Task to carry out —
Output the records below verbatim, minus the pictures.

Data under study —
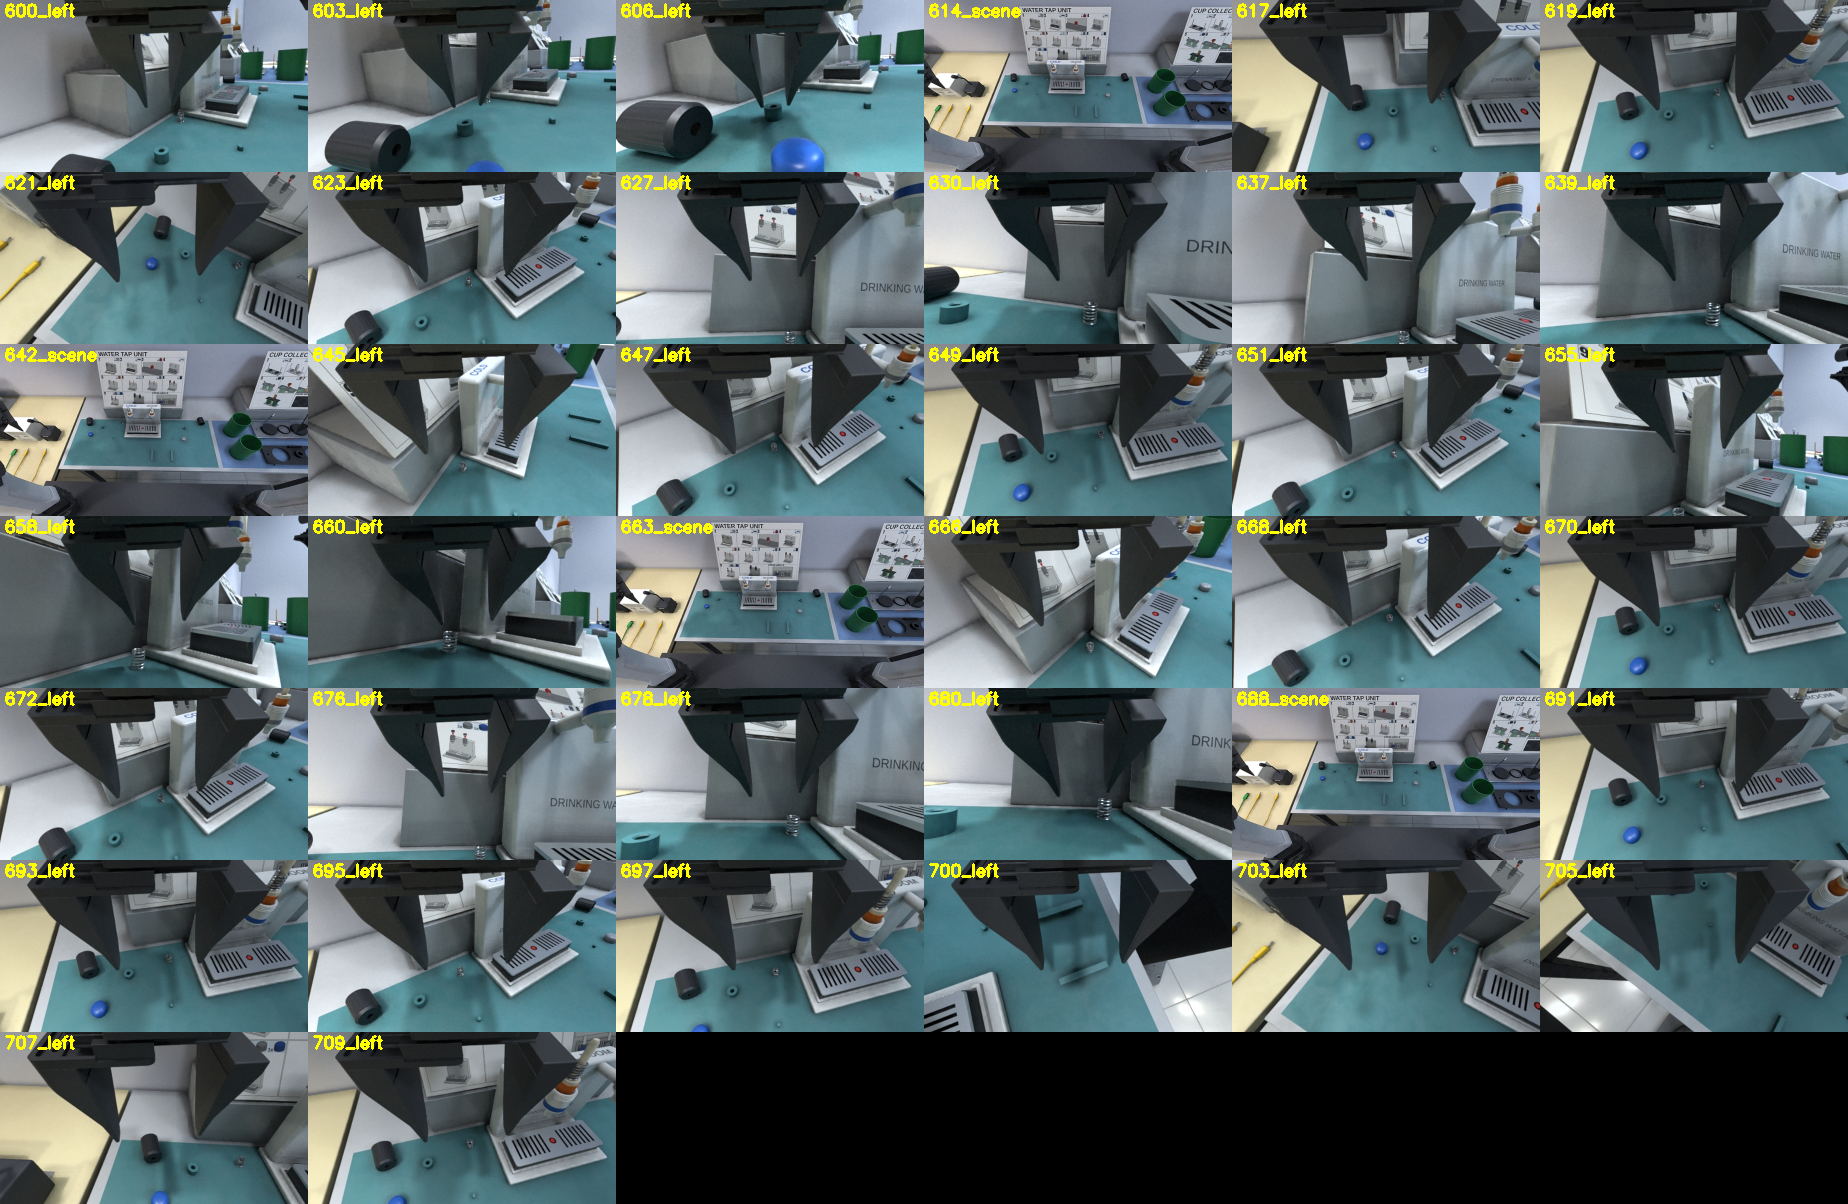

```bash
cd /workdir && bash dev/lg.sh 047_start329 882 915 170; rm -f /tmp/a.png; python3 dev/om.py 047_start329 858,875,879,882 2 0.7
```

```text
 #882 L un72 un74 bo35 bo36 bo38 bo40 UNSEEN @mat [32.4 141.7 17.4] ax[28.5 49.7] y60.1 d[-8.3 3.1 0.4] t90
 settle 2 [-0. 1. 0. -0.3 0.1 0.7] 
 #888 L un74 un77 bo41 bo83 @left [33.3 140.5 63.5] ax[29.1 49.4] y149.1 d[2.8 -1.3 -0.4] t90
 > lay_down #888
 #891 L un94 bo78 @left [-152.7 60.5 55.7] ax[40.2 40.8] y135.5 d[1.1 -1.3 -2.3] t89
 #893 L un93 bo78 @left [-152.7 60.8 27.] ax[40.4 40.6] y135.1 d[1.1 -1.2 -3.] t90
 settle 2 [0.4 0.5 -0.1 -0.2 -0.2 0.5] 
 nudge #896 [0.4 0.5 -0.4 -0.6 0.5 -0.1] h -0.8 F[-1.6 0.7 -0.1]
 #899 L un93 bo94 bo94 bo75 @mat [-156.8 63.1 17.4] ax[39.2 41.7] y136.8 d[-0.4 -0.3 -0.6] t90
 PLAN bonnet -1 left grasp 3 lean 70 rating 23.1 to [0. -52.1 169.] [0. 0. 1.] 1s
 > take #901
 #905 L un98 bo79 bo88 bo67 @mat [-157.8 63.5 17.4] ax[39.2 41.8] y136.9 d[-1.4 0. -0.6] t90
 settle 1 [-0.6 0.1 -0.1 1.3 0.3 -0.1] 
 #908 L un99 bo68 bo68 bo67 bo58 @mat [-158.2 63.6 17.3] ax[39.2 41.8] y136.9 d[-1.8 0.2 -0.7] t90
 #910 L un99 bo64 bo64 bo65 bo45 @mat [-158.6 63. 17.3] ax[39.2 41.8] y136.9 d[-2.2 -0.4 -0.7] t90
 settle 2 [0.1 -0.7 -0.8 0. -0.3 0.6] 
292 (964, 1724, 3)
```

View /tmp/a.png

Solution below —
```bash
cd /workdir && bash dev/lg.sh 047_start329 882 915 170; rm -f /tmp/a.png; python3 dev/om.py 047_start329 858,875,879,882 2 0.7
```

```text
 #882 L un72 un74 bo35 bo36 bo38 bo40 UNSEEN @mat [32.4 141.7 17.4] ax[28.5 49.7] y60.1 d[-8.3 3.1 0.4] t90
 settle 2 [-0. 1. 0. -0.3 0.1 0.7] 
 #888 L un74 un77 bo41 bo83 @left [33.3 140.5 63.5] ax[29.1 49.4] y149.1 d[2.8 -1.3 -0.4] t90
 > lay_down #888
 #891 L un94 bo78 @left [-152.7 60.5 55.7] ax[40.2 40.8] y135.5 d[1.1 -1.3 -2.3] t89
 #893 L un93 bo78 @left [-152.7 60.8 27.] ax[40.4 40.6] y135.1 d[1.1 -1.2 -3.] t90
 settle 2 [0.4 0.5 -0.1 -0.2 -0.2 0.5] 
 nudge #896 [0.4 0.5 -0.4 -0.6 0.5 -0.1] h -0.8 F[-1.6 0.7 -0.1]
 #899 L un93 bo94 bo94 bo75 @mat [-156.8 63.1 17.4] ax[39.2 41.7] y136.8 d[-0.4 -0.3 -0.6] t90
 PLAN bonnet -1 left grasp 3 lean 70 rating 23.1 to [0. -52.1 169.] [0. 0. 1.] 1s
 > take #901
 #905 L un98 bo79 bo88 bo67 @mat [-157.8 63.5 17.4] ax[39.2 41.8] y136.9 d[-1.4 0. -0.6] t90
 settle 1 [-0.6 0.1 -0.1 1.3 0.3 -0.1] 
 #908 L un99 bo68 bo68 bo67 bo58 @mat [-158.2 63.6 17.3] ax[39.2 41.8] y136.9 d[-1.8 0.2 -0.7] t90
 #910 L un99 bo64 bo64 bo65 bo45 @mat [-158.6 63. 17.3] ax[39.2 41.8] y136.9 d[-2.2 -0.4 -0.7] t90
 settle 2 [0.1 -0.7 -0.8 0. -0.3 0.6] 
292 (964, 1724, 3)
```

View /tmp/a.png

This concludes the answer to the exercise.